Adapun yang termasuk kepentingan umum menurut C.S.T kansil adalah:
a. Badan peraturan perundangan negara, seperti negara, lembaga-lembaga
negara, pejabat negara, pegawai negeri, undang-undang, peraturan
pemerintah dan sebagainya.
b. Kepentingan umum tiap manusia yaitu, jiwa, raga, tubuh, kemerdekaan,
kehormatan, dan hak milik/harta benda.
3. Pidana Mati
Pidana mati merupakan hukuman yang terberat dari jenis-jenis ancaman hukuman
yang tercantum dalam KUHP bab 2 pasal 10 karena pidana mati merupakan pidana
terberat yaitu yang pelaksanaannya berupa perampasan terhadap kehidupan manusia,
maka tidaklah heran apabila dalam menentukan hukuman mati terdapat banyak
pendapat yang pro dan kontra dikalangan ahli hukum ataupun masyarakat itu sendiri.
Sebagian orang berpendapat bahwa pidana mati dibenarkan dalam hal-hal tertentu
yaitu, apabila si pelaku telah memperlihatkan dengan perbuatannya bahwa dia adalah
orang yang sangat membahayakan kepentingan umum, dan oleh karena itu untuk
menghentikan kejahatannya dibutuhkan suatu hukum yang tegas yaitu dengan
hukuman mati. Dari pendapat ini tampak jelas bahwa secara tidak langsung tujuan
pidana yang dikatakan oleh Van Hammel adalah benar yaitu untuk membinasakan.

Page | 7
Pendapat yang yang lain mengatakan bahwa hukuman mati sebenarnya tidak
perlu, karena mempunyai kelemahan. Apabila pidana mati telah dijalankan, maka
tidak bisa memberikan harapan lagi untuk perbaikan, baik revisi atas pidananya
maupun perbaikan atas dirinya sendiri. Karena salah satu tujuan adanya pidana adalah
untuk mendidik ataupun memberikan rasa jera agar si pelaku tidak mengulangi pada
tindakan yang sama.
Sedangkan untuk tujuan pidana mati itu sendiri selalu ditujukan pada khalayak
ramai agar mereka dengan ancaman hukuman akan merasa takut apabila melakukan
perbuatan-perbuatan kejam.

B. Konsepsi HAM Dalam Perundangnan RI.


Penuangan konsep HAM dalam pembagai peraturan perundangan tidak boleh dikatakan
purna atau tidak purna, karena sesungguhnya pencantuman pernyataan HAM di dalam
peraturan perundangan itu bermaksud awal, menegaskan kembali hak yang telah ada dan
mungkin lebih dahulu disebut dalam beragam peraturan perundangan lain. Meski, akomodasi
mengenai HAM dalam berbagai peraturan perundangan lain itu tidak langsung dan agak
samar-samar. Mengapa konstitusi kita (UUD 1945) tidak banyak memuat ketentuan
mengenai HAM, mulanya adalah karena pada waktu itu awal pembentukan negara dan
Konstitusi itu sendiri.
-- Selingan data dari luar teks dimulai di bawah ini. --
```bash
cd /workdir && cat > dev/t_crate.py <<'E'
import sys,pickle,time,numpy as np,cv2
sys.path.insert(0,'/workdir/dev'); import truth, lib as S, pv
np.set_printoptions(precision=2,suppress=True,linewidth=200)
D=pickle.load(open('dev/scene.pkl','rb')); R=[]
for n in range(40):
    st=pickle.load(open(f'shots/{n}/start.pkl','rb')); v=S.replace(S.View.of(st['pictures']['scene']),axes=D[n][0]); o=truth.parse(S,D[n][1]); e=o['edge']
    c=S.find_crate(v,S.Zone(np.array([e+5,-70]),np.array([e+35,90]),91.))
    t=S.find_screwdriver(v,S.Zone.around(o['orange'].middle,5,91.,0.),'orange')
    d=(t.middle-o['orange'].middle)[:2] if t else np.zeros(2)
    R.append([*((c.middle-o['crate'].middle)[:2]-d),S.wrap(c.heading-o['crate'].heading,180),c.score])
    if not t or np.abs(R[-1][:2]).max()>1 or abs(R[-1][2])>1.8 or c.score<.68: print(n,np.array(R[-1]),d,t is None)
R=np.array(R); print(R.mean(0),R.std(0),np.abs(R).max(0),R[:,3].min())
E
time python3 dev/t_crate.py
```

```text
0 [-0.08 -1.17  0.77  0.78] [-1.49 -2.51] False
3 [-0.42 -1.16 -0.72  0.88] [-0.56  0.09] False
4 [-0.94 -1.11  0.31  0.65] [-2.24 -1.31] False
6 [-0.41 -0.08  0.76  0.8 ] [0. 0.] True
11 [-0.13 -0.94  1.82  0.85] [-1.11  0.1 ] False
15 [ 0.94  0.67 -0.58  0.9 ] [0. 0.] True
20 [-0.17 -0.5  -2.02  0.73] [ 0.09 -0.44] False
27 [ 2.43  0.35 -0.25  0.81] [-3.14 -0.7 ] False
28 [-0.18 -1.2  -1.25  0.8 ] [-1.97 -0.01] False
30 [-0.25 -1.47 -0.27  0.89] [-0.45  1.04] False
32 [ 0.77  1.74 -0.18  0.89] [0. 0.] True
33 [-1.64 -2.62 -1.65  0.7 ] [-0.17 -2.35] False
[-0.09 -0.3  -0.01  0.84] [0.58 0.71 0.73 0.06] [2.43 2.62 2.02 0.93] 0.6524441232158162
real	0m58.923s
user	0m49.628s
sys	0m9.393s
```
Kita beranggapan, cukup 'diwakili' oleh Pembukaan UUD 1945
sehingga dalam Batang Tubuh (pasal-pasal)-nya tidak dijabarkan lagi.
Akan tetapi kini ternyata kita 'terpaksa'. mencantumkan/menjabarkannya ke dalam pasal-
pasal UUD 1945. Bahkan melalui amandemen kedua, kita menambah dan memperjelas
ketentuan berkenaan HAM dalam satu bab tersendiri, yakni Bab XA dari pasal 28A hingga 28
J UUD 1945. Hal ini bisa jadi dapat dianggap masih kurang, meski sebenarnya telah cukup
karena nantinya secara rinci juga akan dijabarkan ke dalam peraturan perundangan khusus
berkenaan HAM. Lahirnya UU Nomor 33 Tahun 1999 tentang HAM dan seperangkat
peraturan perundangan yang ada mengenai HAM sebagai penjabaran lebih lanjutnya,
termasuk UU yang berasal dari ratifikasi konvensi internasional mengenai HAM,
sesungguhnya menguatkan adanya indikasi bahwa RI berupaya sungguh-sungguh
memperhatikan persoalan yang berkenaan dengan HAM. Meski demikian, karena konsepsi
HAM yang tidak harus sama antara satu negara dengan negara lainnya terutama karena

Page | 8
persoalan ideologi dan sebagainya, maka yang disebut sebagai 'pengakuan' HAM itu menjadi
berbeda pula. Dengan kata lain, terdapat batasan dalam penerimaan konsepsi HAM tersebut.
Nilai persamaan dan kebebasan yang ada dalam konsepsi HAM khususnya yang berasal
dari negara Barat, berbeda dengan negara Timur dan RI. Landasan yang dipergunakan
Indonesia dalam memahami HAM adalah agama, nilai luhur budaya bangsa yang berakar
pada Pancasila sebagai ideologi negara, juga nilai moral yang berlaku universal. Jika fungsi
peraturan perundangan membatasi HAM dalam pelaksanaannya, maka tentu dimaknai lebih
dahulu bahwa tujuannya adalah dalam rangka perlindungan dan jaminan bagi pelaksanaan
HAM. Tegak dan terlaksananya HAM bila kewajiban asasi dilaksanakan, dan untuk
melaksanakan semua ini diperlukan peraturan perundangan. Membatasi pelaksanaan HAM
tidak sama dengan menghilangkan atau merampas hak azasi orang, karena pada dasarnya
HAM itu bersifat inviolable (tidak boleh diganggu gugat keabsahannya) dan inelienable (tidak
boleh dicabut atau diserahkan pada siapa pun yang berkuasa).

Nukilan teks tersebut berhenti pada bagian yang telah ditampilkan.